Пока все шло спокойно, или, по крайней мере, привычно, так точнее. Но в какой-то момент время накрыло меня, я почувствовал дыхание истории, и вдруг вполне просто и вполне буднично начались со мной тихие чудеса.

Был третий день из тех одиннадцати. Я вошел в кабинет заместителя генерального директора объединения «АвтоЗИЛ». Вошел в обычный современный кабинет, где по стенам деревянные полированные панели, у окна боком стоит широкий письменный стол, рядом — диспетчерский пульт с белыми, красными пластмассовыми кнопками, с цветными лампочками. Навстречу поднялся высокий седой человек, похожий на того молодого ударника из «Вагранки», протянул руку: «Кузяев Степан Петрович». И тогда мне захотелось совершенно несбыточного. Я нырнул. Как в прорубь зимой. Представьте, сердце вот-вот выскочит. Вы прыгаете вниз. А с набережной смотрят на вас любопытные москвичи и гости столицы. Все в шубах.

— Извините, Степан Петрович, ваш папа, я не знаю, я в некотором затруднении, случайно не был шофером... у Рябушинского?

Надо отметить реакцию присутствующих. В кабинете было еще несколько товарищей. Я спросил, и все они с любопытством посмотрели на меня, потом — на Степана Петровича. Вот чудак, подумали все разом, неужели отец Степана Петровича, вполне реальный человек, Петром звали, раз сын Петрович, возил какого-то там Рябушинского.

Для всех этих молодых инженеров, окончивших советские наши втузы, мой вопрос показался курьезным. Глупости какие! Рябушинский. Кареты. Цыганский хор у Яра. Керосиновые заляпанные фонари над булыжной московской мостовой — откуда? Зеленая тень Садовых, цокот копыт на Неглинной и тихие чаепития в субботние банные вечера. Кино все это! Поди проверь! Литература. Художественная. Писательские вымыслы. Понапридумают люди, им гонорар за это платят. Инженеры усмехались снисходительно.

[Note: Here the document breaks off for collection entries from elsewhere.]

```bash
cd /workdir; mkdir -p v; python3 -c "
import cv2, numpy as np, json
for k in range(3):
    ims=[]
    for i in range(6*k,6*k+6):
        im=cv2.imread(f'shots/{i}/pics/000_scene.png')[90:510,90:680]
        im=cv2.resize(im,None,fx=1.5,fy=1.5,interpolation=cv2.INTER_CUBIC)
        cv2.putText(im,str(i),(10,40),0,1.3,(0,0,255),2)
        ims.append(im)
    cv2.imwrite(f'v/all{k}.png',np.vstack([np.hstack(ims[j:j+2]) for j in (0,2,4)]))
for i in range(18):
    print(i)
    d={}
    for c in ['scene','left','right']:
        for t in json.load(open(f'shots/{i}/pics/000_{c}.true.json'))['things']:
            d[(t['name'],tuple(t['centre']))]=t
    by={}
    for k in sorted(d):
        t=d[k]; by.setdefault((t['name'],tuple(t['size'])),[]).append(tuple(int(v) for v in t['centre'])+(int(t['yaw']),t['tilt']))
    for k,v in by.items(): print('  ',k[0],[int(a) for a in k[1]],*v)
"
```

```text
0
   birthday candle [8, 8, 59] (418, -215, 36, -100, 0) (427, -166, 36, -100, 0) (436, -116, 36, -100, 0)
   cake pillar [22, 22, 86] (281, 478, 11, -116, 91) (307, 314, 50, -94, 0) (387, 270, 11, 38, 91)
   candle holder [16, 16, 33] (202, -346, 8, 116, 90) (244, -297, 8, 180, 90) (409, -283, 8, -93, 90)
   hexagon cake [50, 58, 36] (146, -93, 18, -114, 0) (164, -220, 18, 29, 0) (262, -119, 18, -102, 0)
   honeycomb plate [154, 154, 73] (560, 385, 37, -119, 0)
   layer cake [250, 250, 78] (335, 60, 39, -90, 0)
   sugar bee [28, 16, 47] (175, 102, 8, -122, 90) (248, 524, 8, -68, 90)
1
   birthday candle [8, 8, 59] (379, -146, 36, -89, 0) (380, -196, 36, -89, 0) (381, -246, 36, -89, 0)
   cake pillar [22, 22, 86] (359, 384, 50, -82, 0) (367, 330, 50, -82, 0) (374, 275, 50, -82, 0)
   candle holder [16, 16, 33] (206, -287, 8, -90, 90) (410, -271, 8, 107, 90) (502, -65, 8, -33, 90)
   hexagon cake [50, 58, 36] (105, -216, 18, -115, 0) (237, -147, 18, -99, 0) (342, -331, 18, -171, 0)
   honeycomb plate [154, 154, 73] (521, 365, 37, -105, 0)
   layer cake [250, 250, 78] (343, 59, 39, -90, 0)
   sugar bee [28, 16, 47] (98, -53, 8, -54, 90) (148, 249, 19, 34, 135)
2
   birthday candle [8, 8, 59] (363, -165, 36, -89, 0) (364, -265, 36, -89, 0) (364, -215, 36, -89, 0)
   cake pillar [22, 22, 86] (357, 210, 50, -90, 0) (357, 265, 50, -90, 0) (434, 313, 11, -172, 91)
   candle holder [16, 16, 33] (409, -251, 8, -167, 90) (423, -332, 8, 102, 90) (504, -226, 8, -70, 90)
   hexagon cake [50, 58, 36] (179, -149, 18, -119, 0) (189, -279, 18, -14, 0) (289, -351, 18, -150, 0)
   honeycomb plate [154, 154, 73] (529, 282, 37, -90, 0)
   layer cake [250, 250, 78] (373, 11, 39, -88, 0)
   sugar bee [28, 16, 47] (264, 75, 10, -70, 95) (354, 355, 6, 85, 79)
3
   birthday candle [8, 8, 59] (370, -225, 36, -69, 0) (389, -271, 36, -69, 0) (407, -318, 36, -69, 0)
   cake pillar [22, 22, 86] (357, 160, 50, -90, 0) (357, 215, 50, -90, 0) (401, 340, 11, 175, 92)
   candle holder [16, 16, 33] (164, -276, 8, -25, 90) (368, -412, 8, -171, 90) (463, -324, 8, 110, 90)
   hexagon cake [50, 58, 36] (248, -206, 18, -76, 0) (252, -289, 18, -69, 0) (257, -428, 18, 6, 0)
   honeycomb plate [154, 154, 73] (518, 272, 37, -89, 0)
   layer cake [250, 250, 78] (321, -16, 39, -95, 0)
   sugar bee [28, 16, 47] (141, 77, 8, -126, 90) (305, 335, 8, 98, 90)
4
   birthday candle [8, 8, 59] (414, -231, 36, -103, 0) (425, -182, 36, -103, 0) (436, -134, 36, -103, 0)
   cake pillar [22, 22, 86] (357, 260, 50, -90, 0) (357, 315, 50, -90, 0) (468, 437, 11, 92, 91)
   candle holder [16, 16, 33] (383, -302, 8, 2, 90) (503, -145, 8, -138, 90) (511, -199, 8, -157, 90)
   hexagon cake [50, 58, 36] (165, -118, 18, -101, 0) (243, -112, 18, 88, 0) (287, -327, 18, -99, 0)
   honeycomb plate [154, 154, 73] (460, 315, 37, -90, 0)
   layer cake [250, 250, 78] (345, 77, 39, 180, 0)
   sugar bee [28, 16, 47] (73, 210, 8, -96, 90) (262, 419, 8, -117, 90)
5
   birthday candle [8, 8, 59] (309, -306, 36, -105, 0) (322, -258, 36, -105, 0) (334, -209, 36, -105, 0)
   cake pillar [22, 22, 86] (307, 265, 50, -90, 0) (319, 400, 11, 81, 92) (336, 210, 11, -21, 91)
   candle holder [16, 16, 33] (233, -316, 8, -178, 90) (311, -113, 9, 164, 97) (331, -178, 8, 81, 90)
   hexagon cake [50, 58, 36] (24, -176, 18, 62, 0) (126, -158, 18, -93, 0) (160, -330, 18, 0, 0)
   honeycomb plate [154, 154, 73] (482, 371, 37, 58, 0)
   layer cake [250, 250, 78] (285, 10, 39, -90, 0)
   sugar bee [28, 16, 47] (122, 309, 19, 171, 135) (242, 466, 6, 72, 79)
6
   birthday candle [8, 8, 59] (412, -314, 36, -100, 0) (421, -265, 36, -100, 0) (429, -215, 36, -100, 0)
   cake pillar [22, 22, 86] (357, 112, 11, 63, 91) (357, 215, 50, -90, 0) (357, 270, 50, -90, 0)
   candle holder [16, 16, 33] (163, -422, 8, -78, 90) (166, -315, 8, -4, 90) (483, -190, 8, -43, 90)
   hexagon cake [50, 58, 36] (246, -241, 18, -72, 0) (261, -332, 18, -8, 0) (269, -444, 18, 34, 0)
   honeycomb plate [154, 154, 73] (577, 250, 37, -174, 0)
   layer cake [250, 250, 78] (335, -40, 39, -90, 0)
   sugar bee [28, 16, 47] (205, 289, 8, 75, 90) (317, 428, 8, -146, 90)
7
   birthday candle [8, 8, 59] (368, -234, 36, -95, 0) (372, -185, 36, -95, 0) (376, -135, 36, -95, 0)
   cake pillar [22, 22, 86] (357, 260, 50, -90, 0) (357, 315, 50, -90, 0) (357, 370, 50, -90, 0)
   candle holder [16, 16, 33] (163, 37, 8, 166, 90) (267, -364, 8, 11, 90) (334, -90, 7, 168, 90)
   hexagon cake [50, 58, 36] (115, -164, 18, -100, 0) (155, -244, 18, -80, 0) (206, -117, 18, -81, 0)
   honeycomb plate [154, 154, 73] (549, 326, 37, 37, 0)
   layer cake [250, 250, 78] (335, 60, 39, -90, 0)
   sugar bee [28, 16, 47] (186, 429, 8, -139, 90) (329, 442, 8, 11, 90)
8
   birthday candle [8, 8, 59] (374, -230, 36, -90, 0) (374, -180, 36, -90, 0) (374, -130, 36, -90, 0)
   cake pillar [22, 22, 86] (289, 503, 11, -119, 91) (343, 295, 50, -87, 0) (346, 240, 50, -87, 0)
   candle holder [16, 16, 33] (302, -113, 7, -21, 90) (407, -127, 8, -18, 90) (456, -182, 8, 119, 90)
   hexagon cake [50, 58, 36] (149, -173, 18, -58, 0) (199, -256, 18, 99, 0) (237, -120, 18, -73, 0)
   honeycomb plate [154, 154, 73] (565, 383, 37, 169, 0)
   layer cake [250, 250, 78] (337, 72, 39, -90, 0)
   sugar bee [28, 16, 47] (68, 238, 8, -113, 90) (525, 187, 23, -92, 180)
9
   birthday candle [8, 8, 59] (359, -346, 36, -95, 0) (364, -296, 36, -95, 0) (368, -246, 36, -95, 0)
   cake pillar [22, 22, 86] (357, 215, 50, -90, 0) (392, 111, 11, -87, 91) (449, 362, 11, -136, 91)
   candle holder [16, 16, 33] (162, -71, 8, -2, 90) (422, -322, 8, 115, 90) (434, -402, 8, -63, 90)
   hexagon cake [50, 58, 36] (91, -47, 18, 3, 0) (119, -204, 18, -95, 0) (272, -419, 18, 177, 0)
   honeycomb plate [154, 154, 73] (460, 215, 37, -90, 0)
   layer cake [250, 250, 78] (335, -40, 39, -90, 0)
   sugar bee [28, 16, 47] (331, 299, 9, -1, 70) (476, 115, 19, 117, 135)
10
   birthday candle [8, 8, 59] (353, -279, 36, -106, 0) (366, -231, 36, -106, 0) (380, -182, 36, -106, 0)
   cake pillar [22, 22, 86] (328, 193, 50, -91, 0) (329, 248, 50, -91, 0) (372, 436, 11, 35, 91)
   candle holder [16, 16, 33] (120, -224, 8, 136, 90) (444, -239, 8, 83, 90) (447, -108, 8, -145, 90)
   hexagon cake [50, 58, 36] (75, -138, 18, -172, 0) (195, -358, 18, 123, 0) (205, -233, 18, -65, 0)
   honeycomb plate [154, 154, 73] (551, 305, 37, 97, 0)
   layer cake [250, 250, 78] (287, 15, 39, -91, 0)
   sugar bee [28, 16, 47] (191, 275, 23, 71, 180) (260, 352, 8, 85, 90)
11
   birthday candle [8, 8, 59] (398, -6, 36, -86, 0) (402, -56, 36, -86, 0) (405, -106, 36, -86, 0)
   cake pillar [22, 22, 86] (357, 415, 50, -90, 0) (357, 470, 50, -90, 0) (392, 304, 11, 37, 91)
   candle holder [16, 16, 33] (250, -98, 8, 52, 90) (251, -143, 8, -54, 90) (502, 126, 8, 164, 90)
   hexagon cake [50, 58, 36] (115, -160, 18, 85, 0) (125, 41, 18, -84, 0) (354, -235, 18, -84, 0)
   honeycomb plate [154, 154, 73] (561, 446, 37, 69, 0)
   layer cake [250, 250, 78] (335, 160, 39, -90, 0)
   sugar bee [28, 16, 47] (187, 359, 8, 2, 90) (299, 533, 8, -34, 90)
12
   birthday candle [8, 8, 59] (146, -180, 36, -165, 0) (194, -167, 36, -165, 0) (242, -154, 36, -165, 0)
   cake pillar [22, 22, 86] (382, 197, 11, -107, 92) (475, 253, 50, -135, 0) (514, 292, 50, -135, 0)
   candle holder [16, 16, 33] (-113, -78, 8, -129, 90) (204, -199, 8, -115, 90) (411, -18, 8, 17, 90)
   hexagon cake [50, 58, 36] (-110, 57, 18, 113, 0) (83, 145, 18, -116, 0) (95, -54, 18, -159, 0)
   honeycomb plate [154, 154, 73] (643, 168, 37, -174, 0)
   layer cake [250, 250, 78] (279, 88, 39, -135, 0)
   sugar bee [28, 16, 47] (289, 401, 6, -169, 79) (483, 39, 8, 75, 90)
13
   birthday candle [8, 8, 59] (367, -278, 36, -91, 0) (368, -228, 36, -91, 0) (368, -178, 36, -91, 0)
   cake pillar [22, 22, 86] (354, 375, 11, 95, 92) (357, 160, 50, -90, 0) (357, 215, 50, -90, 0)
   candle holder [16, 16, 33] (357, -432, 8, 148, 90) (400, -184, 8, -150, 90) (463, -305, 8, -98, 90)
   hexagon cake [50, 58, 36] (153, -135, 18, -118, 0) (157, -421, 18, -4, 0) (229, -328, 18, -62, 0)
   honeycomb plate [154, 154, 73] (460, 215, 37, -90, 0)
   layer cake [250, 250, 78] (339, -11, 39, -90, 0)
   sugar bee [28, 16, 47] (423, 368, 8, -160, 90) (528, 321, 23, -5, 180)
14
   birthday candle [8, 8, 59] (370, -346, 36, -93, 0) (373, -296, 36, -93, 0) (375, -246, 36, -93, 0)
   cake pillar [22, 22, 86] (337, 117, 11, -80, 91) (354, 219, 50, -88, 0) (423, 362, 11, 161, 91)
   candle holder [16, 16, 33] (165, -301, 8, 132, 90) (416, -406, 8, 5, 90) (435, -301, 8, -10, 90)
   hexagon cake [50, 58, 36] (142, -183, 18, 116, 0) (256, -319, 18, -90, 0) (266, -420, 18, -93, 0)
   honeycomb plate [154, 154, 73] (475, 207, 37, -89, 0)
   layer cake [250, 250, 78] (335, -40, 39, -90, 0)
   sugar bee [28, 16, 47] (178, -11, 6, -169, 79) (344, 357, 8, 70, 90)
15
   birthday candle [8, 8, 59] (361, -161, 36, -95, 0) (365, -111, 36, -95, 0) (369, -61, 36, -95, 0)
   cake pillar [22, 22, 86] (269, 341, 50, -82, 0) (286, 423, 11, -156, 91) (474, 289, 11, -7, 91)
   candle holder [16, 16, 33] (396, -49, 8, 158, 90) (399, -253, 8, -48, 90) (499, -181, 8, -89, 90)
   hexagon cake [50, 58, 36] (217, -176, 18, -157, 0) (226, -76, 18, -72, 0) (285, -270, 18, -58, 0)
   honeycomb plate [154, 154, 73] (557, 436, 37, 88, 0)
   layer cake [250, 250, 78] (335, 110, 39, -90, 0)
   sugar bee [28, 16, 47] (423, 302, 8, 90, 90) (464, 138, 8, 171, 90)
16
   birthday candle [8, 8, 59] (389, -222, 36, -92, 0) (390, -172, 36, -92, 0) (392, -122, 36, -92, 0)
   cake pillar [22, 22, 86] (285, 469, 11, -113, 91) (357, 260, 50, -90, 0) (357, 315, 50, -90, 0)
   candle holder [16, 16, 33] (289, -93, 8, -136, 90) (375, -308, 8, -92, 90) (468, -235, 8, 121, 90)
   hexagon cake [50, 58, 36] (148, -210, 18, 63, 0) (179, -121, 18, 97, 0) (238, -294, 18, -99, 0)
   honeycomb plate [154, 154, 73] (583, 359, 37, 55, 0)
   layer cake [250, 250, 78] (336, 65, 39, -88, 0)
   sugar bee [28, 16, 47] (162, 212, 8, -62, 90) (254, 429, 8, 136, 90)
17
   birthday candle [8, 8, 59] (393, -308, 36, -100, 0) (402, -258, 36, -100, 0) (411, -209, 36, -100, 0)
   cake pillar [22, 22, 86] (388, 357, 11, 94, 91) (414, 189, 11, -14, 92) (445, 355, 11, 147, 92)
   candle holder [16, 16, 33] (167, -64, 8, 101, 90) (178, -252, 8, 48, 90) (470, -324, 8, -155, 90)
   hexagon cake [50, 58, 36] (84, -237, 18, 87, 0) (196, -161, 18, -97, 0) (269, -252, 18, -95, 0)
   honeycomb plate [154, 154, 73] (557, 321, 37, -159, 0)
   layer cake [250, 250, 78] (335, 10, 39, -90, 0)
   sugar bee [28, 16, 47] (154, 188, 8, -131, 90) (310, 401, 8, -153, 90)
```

Но Степан Петрович кивнул.

— Да, — сказал глухо. — Мой отец Петр Платонович возил Рябушинских. Было такое, — и засмеялся. — И скрыл бы, да не могу. Я подробностей, правда, уж не знаю, многое порастерялось, надо наших стариков кузяевских порасспросить. Но факт такой совершенно точно имел место.

...Через час или через полчаса, проехав вдоль всего завода, мы вышли из машины на огромном пустыре, где начиналось строительство нового автосборочного корпуса.

День переваливал на вторую половину, и в жаркой послеобеденной тишине ветер гнал к нам красную кирпичную пыль. Пахло соляркой, горелыми электродами, известью. Вдалеке, в самом конце пустыря, развороченного землеройными механизмами, над заводским забором возникал, будто в тумане, ступенчатый контур города — дома, разные по высоте, по-разному освещенные плоскости стен, крыши, частокол коллективных телевизионных антенн. То ли попали мы на пересменок, то ли день на стройке выдался выходной, мне запомнилось безлюдье. Безлюдье и абсолютная тишина, хотя как раз тишины быть-то и не могло: рядом работал завод, готовые грузовики шли на сбыт, и козловые краны безмятежные, будто на пристани, грузили их на железнодорожные платформы, поднимая за шкирку, как щенят.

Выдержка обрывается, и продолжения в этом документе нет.